母、日本に向かって出発。なんだか知らない間に、目に力がなくなったなあと思う。方向とか英語表記とかに対する勘も悪くなったし。少なくとも前いっしょに南米に来た2005年、ペルーのクスコで高山病でふらつく私を引っ張って遺跡を歩いていた母ではもうないんだとハッキリわかってしまって、ものすごく切なくなる。まあ考えてみればあれから7年も経つんだなあ。母も年齢的には孫とグアムくらいに行っている方がお似合いの年齢だし、身体も急にガタがきているし、ひとりで南米から30時間近くかけて(もちろんエコノミーで)日本に帰すなんて無茶してるかなあと思ったりする。


それに対してうちの夫は、「自分たちの縄張りを荒らされる」という警戒心ばかりで、「年寄りをいたわる」という精神が根本的に欠けているようにも感じた。

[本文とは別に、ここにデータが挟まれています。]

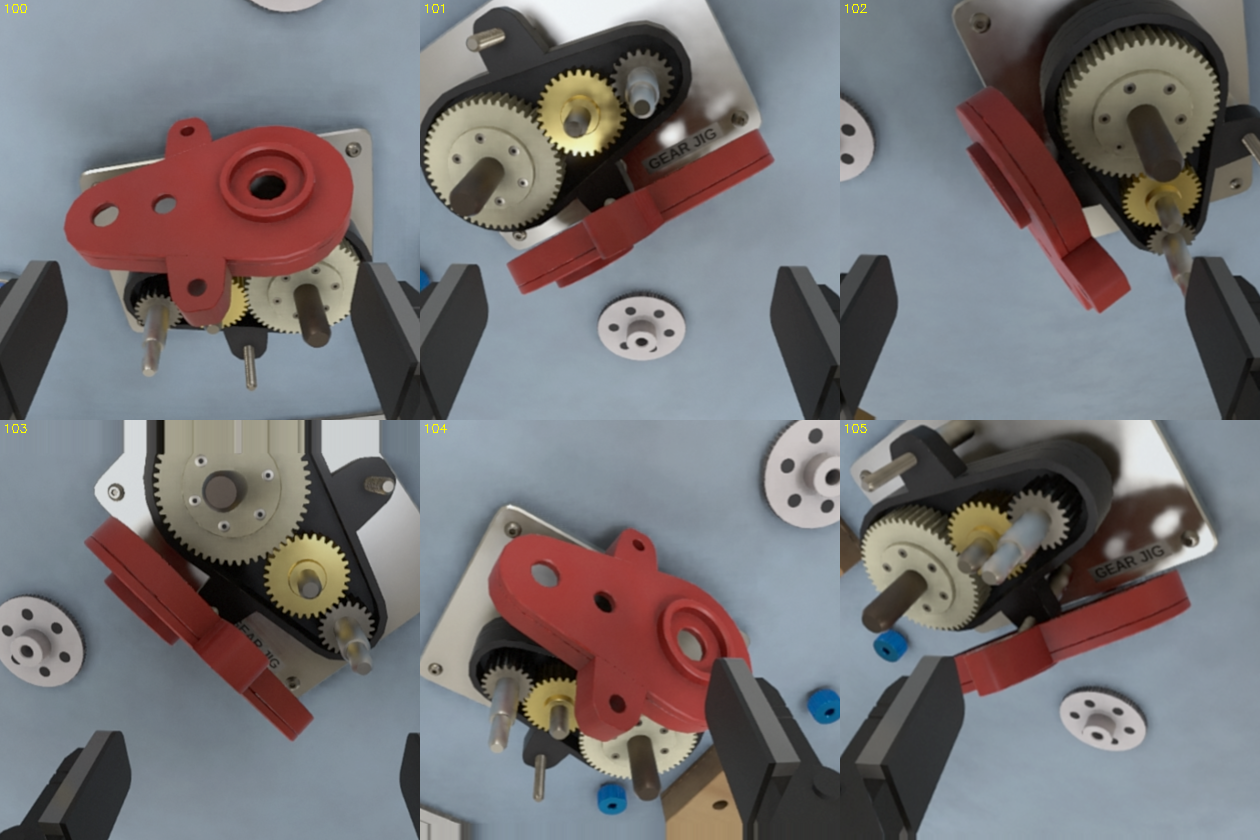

「親をうやまう」なんて期待してないよ、「嫁の親=他人」って思ってるのは最初から明白だし(っていうか「妻の親を大事にする」精神を持つ男はそもそも逆に“一人っ子”なんて難アリ物件には手を出さない)、そもそもうちの両親なんて欠陥だらけの人間だから「うやまう」のは難しいのなんてわかってるし。でも、そこまで露骨に愛想のない態度していいのかなあ、それって人間としてどうなんだろう。


昨日までは、かろうじてベランダで吸うものの吐く煙はそのまま部屋に持ち込んでくるヘビースモーカーの母に辟易していたはずなのに、いざガランとした母の居室であったところ(まあ、もともとは物置部屋なわけだけど)に入ると淋しくなり、ふと不安になる。何だか、遠いところに来すぎたみたいだ。